In sickle cell disease, updated data from the first patient in the CLIMB-121 study showed that at nine months after CTX001 infusion, the patient was free of VOCs, was TI and had total hemoglobin levels of 11.8 g/dL, 46.1% fetal hemoglobin, and F-cells of 99.7%. Bone marrow allelic editing was 81.4% at six months. Previously, this patient had seven VOCs and five packed red blood cell transfusions per year.

None of the patients had serious adverse events deemed to be related to the treatment.

Analysts at Jefferies said the key biomarker data show efficient gene editing and engraftment, adding in a 12 June note that the trajectory of patient 2’s fetal hemoglobin levels out to five months was in line with patient 1’s, demonstrating some consistency. “Overall, these data support BCL11A editing in bone marrow CD34+ cells with sustained engraftment potentially supportive of long-term clinical efficacy.”

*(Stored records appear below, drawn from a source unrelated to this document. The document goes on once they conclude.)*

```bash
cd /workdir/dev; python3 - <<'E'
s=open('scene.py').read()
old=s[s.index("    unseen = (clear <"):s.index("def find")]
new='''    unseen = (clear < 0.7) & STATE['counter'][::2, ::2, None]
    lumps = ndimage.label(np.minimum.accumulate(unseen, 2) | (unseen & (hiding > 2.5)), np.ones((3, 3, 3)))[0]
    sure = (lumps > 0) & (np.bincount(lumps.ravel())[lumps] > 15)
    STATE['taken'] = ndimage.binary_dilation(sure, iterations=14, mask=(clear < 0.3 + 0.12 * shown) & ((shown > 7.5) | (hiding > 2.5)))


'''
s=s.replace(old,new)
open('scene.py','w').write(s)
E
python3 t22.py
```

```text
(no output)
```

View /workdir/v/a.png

CRISPR Therapeutics CEO Samarth Kulkarni said, “With these new data, we are beginning to see early evidence of the potential durability of benefit from treatment with CTX001, as well as consistency of the therapeutic effect across patients.” Vertex’s CEO Reshma Kewalramani called the data “remarkable.”

Other Therapies

Until recently, there were no approved treatments for SCD, but 2019 brought two to the market: Novartis AG’s P-selectin antagonist, Adakveo (crizanlizumab), which treats crisis precipitated by vaso-occlusion in sickle cell anemia; and Global Blood Therapeutics Inc.’s Oxbryta (voxelotor) an allosteric modifier of hemoglobin oxygen affinity, which allows red blood cells to deliver oxygen more efficiently. Neither product tackles the underlying cause of the disease.

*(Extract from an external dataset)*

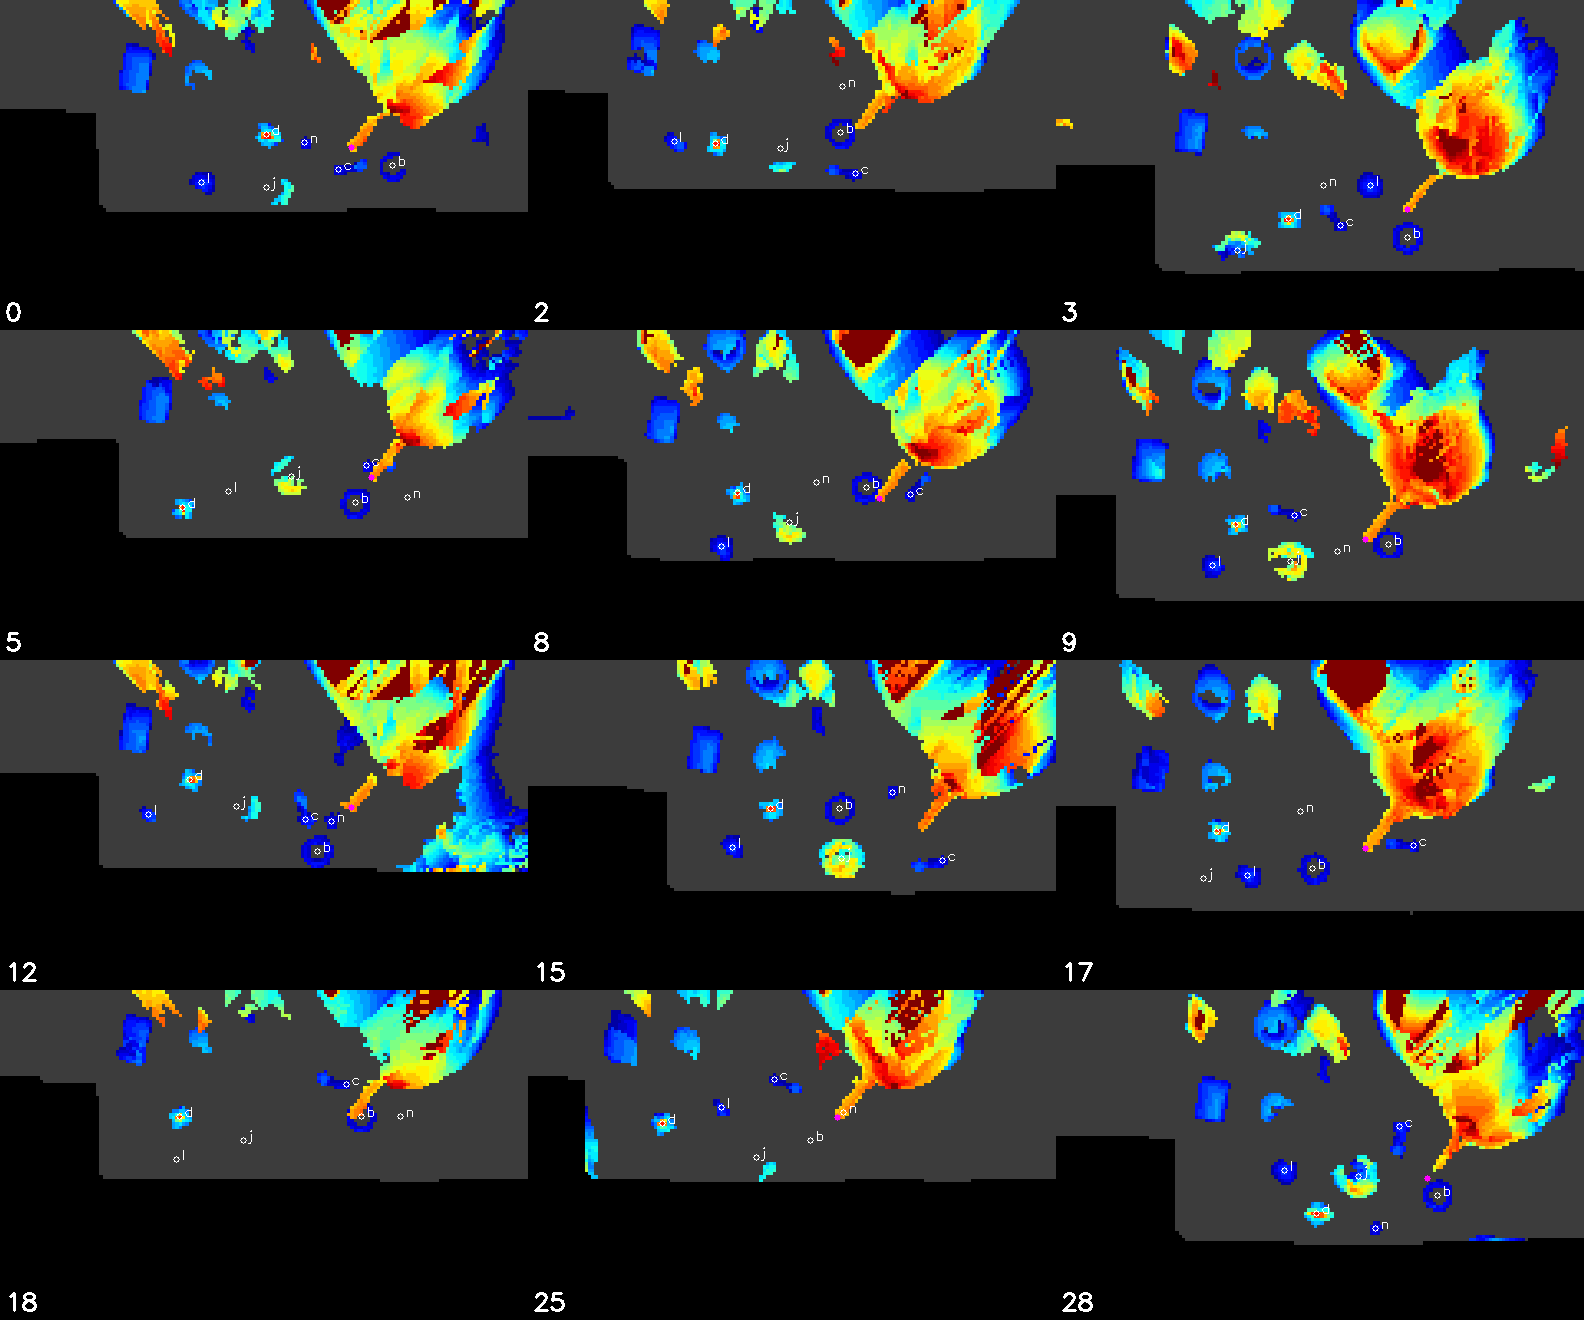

For beta-thalassemia, Acceleron Pharma Inc./Bristol-Myers Squibb Co.’s erythroid maturation agent Reblozyl (luspatercept) was first approved in the US last November for the treatment of anemia in TDT patients.

Other similar therapies under development include Sangamo Therapeutics Inc./Sanofi’s BIVV-003 for SCD, and ST-400 for TDT, which use Sangamo's proprietary zinc finger nuclease genome-editing technology platform.

China’s Shanghai Bioray Laboratory is developing a gamma-globin reactivated autologous hematopoietic stem cell therapy for TDT, which uses a CRISPR/Cas9 gene editing system and is in Phase I/II.